[COMMITTED] tst-getpw.c: Rewrite.

Message ID 54BFBEDF.5020103@redhat.com
State Committed
Headers

Commit Message

Carlos O'Donell Jan. 21, 2015, 2:59 p.m. UTC
  The tst-getpw test iterates over 2000 UIDs to look
for one valid one, and one invalid one to test the
getpw function.

The test should stop immediately after it finds
one of each of the testable conditions and terminate
with an appropriate exit code.

On one of my test boxes the local configuration for
NSS is slow enough (sssd over the network) that the test
times out sporadically.

With the rewrite we now test for:
- EINVAL as expected for invalid input.
- One UID that maps.
- One UID that doesn't map.
- Check for other errno values that we don't expect.
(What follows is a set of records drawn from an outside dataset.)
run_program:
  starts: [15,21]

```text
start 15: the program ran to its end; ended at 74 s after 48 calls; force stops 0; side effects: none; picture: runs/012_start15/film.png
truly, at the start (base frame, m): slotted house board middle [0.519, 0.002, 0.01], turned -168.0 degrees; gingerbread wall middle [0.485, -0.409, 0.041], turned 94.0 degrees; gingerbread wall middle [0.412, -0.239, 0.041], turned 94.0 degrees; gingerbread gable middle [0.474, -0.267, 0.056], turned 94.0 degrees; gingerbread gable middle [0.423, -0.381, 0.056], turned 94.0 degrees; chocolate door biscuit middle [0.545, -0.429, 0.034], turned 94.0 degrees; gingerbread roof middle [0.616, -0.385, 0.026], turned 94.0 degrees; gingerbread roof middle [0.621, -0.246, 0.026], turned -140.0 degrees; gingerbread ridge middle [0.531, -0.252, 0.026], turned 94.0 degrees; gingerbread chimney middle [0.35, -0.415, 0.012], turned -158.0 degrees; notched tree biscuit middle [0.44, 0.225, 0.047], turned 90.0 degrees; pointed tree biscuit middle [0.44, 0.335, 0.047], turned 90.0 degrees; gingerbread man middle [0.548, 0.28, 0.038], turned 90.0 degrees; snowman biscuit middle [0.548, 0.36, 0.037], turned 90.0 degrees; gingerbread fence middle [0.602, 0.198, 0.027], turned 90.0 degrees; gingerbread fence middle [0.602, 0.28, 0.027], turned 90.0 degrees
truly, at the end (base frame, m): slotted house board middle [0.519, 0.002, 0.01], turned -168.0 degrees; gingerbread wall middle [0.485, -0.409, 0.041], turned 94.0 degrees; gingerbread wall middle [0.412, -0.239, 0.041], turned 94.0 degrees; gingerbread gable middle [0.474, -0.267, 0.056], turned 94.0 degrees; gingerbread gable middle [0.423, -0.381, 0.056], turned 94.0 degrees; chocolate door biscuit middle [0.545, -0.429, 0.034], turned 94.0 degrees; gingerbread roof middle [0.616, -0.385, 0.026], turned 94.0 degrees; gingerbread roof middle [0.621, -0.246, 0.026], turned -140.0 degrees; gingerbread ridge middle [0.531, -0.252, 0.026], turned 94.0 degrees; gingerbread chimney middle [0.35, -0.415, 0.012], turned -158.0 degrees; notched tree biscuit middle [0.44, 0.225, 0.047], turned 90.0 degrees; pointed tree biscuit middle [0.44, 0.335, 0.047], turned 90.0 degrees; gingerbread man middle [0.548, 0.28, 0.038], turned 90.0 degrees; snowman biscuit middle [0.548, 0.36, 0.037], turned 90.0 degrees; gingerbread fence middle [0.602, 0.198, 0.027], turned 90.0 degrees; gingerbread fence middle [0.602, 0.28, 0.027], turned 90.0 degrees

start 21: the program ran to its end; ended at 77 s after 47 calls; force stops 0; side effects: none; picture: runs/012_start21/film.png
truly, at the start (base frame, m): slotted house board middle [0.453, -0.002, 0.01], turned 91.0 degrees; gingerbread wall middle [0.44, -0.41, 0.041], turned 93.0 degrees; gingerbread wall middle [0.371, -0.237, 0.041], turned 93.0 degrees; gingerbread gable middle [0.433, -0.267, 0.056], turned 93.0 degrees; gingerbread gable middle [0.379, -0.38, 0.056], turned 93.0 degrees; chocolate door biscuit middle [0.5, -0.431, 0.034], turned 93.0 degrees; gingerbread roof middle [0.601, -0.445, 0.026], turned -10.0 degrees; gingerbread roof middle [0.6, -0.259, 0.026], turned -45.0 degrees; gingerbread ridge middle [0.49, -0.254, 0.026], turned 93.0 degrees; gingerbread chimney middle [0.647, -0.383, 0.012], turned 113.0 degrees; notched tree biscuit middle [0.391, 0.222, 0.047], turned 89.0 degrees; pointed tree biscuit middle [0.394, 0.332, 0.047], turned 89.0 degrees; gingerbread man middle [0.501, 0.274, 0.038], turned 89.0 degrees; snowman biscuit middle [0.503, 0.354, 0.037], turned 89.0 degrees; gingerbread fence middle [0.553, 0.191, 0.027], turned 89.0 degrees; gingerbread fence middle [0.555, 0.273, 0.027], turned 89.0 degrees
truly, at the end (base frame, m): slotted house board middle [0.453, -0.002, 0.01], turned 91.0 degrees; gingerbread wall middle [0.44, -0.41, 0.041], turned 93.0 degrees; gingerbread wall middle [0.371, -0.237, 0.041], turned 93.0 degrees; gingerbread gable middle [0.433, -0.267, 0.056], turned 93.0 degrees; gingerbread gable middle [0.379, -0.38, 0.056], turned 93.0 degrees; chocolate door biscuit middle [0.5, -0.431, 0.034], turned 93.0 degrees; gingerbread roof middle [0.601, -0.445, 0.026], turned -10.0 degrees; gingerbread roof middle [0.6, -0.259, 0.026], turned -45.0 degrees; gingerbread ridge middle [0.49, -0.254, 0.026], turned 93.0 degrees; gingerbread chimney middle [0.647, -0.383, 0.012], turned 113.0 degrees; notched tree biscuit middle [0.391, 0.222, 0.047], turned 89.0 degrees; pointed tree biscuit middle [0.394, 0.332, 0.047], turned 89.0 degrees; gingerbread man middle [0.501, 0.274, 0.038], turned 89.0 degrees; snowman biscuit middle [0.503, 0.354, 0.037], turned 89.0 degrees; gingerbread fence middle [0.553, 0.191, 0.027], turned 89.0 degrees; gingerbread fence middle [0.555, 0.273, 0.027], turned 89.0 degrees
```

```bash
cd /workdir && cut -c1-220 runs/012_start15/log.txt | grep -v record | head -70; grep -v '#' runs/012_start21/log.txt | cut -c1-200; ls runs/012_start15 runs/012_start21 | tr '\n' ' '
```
This should make the test faster and more stable since
there is bound to be a files-based UID that isn't used
and can be used for the test (rather than going into
the high-numbered UIDs). In the event the system is totally
broken we only iterate over the range of 16-bit UIDs.

Tested on x86_64.

Cheers,
Carlos.

2015-01-21  Carlos O'Donell  <carlos@redhat.com>

        * pwd/tst-getpw.c: Rewrite.

---
  

Patch

diff --git a/pwd/tst-getpw.c b/pwd/tst-getpw.c
index 059c9e0..e3e101b 100644
--- a/pwd/tst-getpw.c
+++ b/pwd/tst-getpw.c
@@ -15,28 +15,99 @@ 
    License along with the GNU C Library; if not, see
    <http://www.gnu.org/licenses/>.  */
 
+#include <stdio.h>
 #include <pwd.h>
+#include <errno.h>
+#include <stdbool.h>
+
+/* We want to test getpw by calling it with a uid that does
+   exist and one that doesn't exist. We track if we've met those
+   conditions and exit. We also track if we've failed due to lack
+   of memory. That constitutes all of the standard failure cases.  */
+bool seen_hit;
+bool seen_miss;
+bool seen_oom;
+
+/* How many errors we've had while running the test.  */
+int errors;
 
 static void
 check (uid_t uid)
 {
+  int ret;
   char buf[1024];
 
-  (void) getpw (uid, buf);
+  ret = getpw (uid, buf);
+
+  /* Successfully read a password line.  */
+  if (ret == 0 && !seen_hit)
+    {
+      printf ("PASS: Read a password line given a uid.\n");
+      seen_hit = true;
+    }
+
+  /* Failed to read a password line. Why?  */
+  if (ret == -1)
+    {
+      /* No entry?  Technically the errno could be any number
+	 of values including ESRCH, EBADP or EPERM depending
+	 on the quality of the nss module that implements the
+	 underlying lookup. It should be 0 for getpw.*/
+      if (errno == 0 && !seen_miss)
+	{
+	  printf ("PASS: Found an invalid uid.\n");
+	  seen_miss = true;
+	  return;
+	}
+
+      /* Out of memory?  */
+      if (errno == ENOMEM && !seen_oom)
+	{
+	  printf ("FAIL: Failed with ENOMEM.\n");
+	  seen_oom = true;
+	  errors++;
+	}
+
+      /* We don't expect any other values for errno.  */
+      if (errno != ENOMEM && errno != 0)
+	errors++;
+    }
 }
 
 static int
 do_test (void)
 {
+  int ret;
   uid_t uid;
 
-  /* Just call it a different number of times the range should be
-     large enough to find some existing and some non existing uids.  */
+  /* Should return -1 and set errnot to EINVAL.  */
+  ret = getpw (0, NULL);
+  if (ret == -1 && errno == EINVAL)
+    {
+      printf ("PASS: NULL buffer returns -1 and sets errno to EINVAL.\n");
+    }
+  else
+    {
+      printf ("FAIL: NULL buffer did not return -1 or set errno to EINVAL.\n");
+      errors++;
+    }
+
+  /* Look for one matching uid, one non-found uid and then stop.
+     Set an upper limit at the 16-bit UID mark; no need to go farther.  */
+  for (uid = 0; uid < ((uid_t) 65535); ++uid)
+    {
+      check (uid);
+      if (seen_miss && seen_hit)
+	break;
+    }
+
+  if (!seen_hit)
+    printf ("FAIL: Did not read even one password line given a uid.\n");
 
-  for (uid = 0; uid < 2000; ++uid)
-    check (uid);
+  if (!seen_miss)
+    printf ("FAIL: Did not find even one invalid uid.\n");
 
-  return 0;
+  return errors;
 }
 
 #define TEST_FUNCTION do_test ()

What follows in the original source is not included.